I am writing a custom wrapper for open_flash_chart plugin. It's placed in /lib and load it as a module in ApplicationController.

However, I have some Class hierarchy or smth problem.

From any controller I can access open_flash_chart functions as OpenFlashChart, Line etc

However, in a class in a /lib module, it doesnt work!

Any ideas?


There are two ways that files get loaded in Rails:

  • It is registered in the autoload process, and you reference a constant that corresponds to the file name. For instance, if you have app/controllers/pages_controller.rb and reference PagesController, app/controllers/pages_controller.rb will automatically be loaded. This happens for a preset list of directories in the load path. This is a feature of Rails, and is not part of the normal Ruby load process.
  • Files are explicitly required. If a file is required, Ruby looks through the entire list of paths in your load paths, and find the first case where the file you required is in the load path. You can see the entire load path by inspecting $LOAD_PATH (an alias for $:).

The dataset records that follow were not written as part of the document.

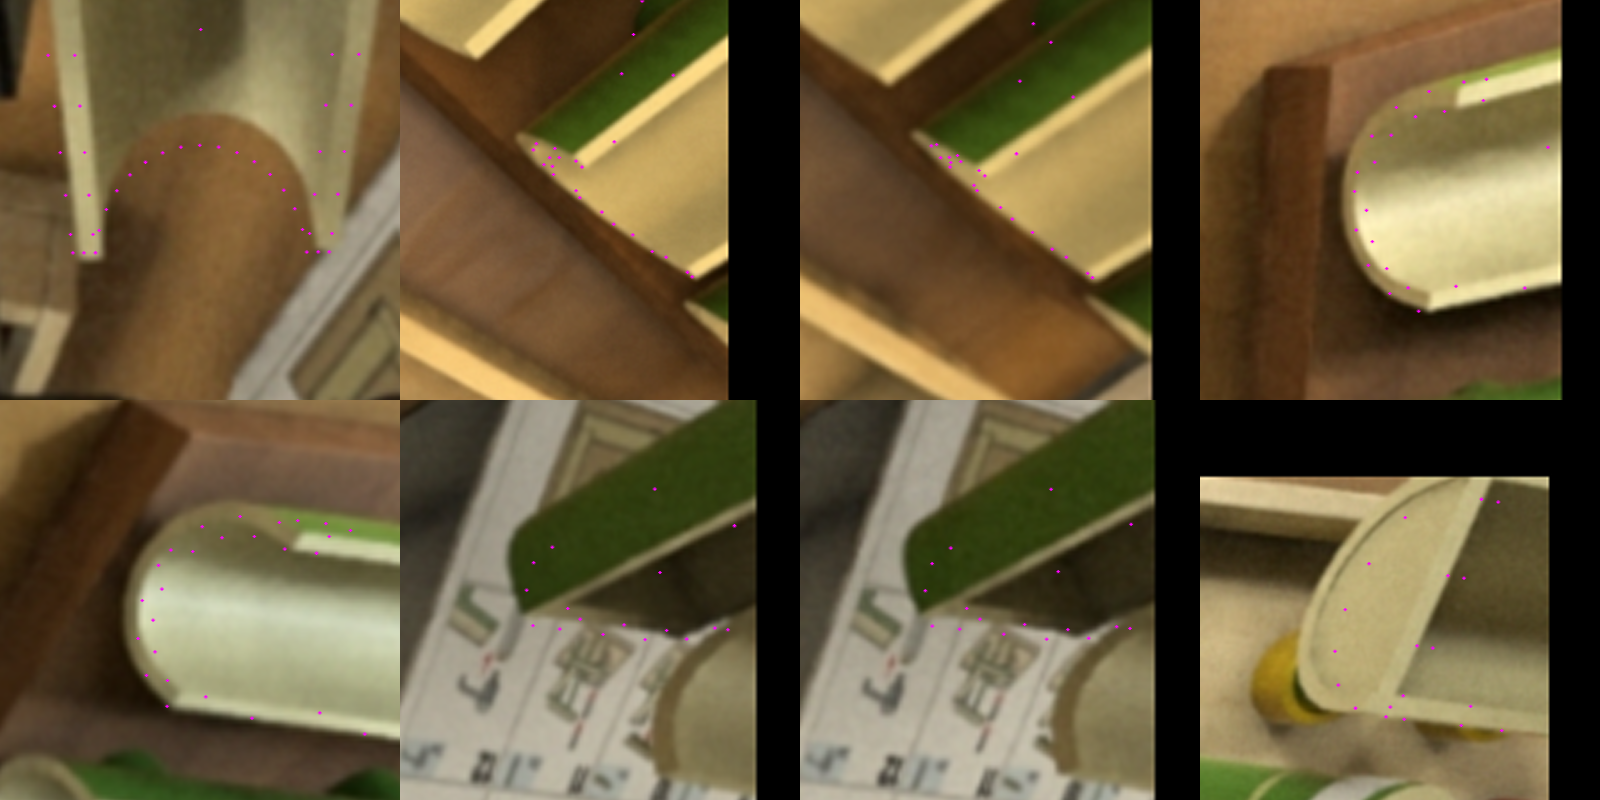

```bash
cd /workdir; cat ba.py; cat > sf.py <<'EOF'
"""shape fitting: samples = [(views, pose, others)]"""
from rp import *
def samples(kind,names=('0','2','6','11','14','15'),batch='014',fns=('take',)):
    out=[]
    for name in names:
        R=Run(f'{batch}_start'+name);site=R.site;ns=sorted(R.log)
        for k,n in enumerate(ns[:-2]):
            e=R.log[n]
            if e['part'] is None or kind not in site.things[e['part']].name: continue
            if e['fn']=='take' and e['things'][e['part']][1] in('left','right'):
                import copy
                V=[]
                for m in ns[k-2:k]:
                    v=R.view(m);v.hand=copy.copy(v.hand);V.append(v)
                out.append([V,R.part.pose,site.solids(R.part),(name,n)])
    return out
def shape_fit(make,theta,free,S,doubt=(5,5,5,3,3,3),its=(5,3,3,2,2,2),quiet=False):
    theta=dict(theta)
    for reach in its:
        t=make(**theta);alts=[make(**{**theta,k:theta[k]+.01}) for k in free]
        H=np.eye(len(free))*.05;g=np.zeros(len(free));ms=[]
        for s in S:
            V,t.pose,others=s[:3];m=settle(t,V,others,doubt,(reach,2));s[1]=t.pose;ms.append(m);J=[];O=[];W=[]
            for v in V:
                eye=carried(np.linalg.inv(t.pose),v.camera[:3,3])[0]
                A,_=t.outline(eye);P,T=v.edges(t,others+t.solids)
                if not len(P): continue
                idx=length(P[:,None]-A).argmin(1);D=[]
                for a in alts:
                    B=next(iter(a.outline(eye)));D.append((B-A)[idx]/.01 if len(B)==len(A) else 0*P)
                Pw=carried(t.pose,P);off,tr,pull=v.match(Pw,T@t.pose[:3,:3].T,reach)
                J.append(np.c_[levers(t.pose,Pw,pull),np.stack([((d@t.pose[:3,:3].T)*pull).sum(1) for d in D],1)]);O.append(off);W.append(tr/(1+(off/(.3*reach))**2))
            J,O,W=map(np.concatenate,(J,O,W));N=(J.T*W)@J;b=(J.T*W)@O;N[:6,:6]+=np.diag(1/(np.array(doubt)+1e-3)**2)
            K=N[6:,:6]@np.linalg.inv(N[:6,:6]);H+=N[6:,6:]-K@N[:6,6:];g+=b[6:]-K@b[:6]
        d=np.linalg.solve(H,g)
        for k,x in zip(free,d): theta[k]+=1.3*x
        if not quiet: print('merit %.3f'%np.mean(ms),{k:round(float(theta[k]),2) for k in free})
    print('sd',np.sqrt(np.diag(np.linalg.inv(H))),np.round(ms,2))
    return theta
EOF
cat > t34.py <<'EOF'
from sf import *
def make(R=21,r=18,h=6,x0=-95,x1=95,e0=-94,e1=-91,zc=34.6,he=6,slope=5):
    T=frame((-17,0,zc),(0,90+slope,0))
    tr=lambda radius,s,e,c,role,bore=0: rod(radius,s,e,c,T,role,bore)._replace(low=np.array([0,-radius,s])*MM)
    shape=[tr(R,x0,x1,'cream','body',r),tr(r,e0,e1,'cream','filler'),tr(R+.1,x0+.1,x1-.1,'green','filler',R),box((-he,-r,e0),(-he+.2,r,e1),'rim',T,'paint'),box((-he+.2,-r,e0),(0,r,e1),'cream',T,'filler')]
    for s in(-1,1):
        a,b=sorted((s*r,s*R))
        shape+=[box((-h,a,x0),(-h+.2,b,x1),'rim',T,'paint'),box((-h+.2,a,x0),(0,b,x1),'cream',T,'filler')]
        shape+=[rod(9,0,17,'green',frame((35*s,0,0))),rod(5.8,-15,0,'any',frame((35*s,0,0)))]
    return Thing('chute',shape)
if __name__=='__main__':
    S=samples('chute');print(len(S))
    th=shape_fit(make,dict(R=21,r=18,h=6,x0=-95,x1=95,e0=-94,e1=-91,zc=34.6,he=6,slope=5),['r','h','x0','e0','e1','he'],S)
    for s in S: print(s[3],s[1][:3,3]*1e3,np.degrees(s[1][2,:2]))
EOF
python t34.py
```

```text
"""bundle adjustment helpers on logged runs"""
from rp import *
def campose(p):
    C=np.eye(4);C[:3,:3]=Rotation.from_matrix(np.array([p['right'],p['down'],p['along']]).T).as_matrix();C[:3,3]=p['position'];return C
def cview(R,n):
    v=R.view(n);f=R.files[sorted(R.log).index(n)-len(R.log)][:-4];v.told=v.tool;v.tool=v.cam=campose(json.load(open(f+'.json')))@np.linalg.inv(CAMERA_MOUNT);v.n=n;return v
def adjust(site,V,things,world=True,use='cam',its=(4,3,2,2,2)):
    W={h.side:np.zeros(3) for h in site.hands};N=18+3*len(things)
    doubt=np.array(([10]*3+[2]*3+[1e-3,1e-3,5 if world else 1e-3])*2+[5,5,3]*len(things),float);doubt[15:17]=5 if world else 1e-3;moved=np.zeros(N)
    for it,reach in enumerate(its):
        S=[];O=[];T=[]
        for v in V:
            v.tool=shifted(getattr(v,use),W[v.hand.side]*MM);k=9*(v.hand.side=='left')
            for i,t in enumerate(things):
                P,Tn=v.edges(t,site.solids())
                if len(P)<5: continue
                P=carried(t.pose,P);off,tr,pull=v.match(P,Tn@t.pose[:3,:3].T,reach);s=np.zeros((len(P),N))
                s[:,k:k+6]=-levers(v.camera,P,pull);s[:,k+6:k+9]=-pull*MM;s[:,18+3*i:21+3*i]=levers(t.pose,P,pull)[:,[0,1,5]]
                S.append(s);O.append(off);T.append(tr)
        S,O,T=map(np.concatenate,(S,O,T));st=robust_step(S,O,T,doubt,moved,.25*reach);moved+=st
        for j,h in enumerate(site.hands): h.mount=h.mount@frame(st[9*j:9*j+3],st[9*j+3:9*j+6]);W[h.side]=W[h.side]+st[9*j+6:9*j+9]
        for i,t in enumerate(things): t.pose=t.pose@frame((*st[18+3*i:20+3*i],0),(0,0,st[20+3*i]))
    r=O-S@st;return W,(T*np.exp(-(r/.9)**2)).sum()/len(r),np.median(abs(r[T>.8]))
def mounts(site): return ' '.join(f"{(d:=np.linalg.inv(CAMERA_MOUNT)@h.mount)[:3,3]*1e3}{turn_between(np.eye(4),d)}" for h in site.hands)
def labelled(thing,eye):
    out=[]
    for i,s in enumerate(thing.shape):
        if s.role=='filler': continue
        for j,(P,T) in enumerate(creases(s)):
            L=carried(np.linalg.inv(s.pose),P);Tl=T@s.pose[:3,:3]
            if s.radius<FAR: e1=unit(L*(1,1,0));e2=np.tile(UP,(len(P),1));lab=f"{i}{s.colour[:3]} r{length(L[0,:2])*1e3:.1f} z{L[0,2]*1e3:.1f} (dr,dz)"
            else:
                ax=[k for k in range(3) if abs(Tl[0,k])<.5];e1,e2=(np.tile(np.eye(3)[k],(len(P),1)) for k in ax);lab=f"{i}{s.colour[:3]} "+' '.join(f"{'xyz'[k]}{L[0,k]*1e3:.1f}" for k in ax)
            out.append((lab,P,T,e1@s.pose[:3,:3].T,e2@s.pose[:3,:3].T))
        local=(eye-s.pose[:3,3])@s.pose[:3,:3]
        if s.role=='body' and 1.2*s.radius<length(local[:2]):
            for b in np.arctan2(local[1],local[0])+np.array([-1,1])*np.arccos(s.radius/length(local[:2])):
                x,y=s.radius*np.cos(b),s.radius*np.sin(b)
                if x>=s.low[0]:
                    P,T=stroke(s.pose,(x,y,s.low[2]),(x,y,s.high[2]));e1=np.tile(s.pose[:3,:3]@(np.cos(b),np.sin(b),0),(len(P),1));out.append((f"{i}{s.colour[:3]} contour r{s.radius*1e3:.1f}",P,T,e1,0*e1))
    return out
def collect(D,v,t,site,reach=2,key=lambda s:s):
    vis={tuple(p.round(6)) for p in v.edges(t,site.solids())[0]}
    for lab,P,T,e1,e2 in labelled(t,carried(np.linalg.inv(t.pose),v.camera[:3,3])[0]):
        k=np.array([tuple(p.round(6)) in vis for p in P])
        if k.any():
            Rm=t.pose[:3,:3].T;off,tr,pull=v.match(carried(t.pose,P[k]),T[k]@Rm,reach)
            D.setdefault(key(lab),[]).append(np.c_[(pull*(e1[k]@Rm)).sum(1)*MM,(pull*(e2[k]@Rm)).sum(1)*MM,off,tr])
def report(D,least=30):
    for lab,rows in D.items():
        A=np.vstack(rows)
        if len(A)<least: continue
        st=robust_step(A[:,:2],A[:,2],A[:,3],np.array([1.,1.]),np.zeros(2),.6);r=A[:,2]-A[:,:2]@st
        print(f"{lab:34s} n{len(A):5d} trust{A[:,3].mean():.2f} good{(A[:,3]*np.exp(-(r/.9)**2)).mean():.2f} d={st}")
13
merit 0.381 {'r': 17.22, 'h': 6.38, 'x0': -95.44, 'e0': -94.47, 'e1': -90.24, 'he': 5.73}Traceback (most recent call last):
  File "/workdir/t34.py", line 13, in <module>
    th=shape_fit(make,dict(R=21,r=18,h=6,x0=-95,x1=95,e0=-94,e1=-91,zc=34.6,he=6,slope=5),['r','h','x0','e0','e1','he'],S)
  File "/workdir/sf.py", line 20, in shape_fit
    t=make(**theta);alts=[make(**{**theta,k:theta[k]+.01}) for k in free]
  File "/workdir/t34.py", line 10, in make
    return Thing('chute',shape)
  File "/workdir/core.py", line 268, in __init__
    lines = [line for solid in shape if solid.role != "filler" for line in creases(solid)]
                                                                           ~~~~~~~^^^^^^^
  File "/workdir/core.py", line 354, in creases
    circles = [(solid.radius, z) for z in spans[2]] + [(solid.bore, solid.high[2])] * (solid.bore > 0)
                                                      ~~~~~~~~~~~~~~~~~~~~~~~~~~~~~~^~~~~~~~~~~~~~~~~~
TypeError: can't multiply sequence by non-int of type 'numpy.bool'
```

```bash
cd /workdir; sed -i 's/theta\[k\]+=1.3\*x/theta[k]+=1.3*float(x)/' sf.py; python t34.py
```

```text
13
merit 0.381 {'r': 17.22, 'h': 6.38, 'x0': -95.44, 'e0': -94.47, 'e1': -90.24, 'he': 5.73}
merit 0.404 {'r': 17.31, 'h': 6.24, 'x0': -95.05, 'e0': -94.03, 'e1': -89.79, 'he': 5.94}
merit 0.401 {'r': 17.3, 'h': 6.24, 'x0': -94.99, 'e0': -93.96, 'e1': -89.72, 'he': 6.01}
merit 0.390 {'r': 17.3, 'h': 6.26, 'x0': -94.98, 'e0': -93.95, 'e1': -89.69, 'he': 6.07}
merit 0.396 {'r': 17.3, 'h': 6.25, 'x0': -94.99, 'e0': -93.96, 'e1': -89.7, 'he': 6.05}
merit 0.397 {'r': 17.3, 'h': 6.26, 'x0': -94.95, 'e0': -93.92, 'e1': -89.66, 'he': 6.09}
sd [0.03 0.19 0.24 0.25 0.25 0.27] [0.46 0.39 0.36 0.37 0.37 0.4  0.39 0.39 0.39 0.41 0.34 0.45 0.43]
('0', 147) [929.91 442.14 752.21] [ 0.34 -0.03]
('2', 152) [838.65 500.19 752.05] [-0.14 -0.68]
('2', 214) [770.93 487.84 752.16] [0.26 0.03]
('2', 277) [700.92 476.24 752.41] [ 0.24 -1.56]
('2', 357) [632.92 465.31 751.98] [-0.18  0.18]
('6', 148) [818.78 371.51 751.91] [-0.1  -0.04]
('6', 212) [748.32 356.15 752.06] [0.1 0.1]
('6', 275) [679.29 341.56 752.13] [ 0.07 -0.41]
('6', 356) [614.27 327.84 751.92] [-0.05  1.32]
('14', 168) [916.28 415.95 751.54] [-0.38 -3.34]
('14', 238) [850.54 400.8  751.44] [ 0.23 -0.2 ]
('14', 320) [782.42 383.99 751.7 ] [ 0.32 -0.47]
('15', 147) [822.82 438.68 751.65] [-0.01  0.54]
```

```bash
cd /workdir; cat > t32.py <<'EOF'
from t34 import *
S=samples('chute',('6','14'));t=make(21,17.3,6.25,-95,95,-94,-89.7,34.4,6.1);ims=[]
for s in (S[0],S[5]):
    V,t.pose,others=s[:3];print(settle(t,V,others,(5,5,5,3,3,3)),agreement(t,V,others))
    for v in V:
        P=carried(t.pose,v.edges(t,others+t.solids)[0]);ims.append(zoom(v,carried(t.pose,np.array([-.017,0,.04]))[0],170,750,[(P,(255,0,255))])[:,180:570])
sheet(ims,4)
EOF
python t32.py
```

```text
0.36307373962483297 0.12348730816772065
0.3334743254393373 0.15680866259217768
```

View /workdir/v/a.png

Since lib is in your load path, you have two options: either name your files with the same names as the constants, so Rails will automatically pick them up when you reference the constant in question, or explicitly require the module.

I also notice that you might be confused about another thing. ApplicationController is not the root object in the system. Observe:

module MyModule
  def im_awesome
    puts "#{self} is so awesome"
  end
end

class ApplicationController < ActionController::Base
  include MyModule
end

class AnotherClass
end

AnotherClass.new.im_awesome
# NoMethodError: undefined method `im_awesome' for #<AnotherClass:0x101208ad0>

You will need to include the module into whatever class you want to use it in.

class AnotherClass
  include MyModule
end

AnotherClass.new.im_awesome
# AnotherClass is so awesome

Of course, in order to be able to include the module in the first place, you'll need to have it available (using either of the techniques above).


In Rails 3 /lib modules are not loaded automatically.

This is because the line:

# config.autoload_paths += %W(#{config.root}/extras)

inside config/application.rb is commented.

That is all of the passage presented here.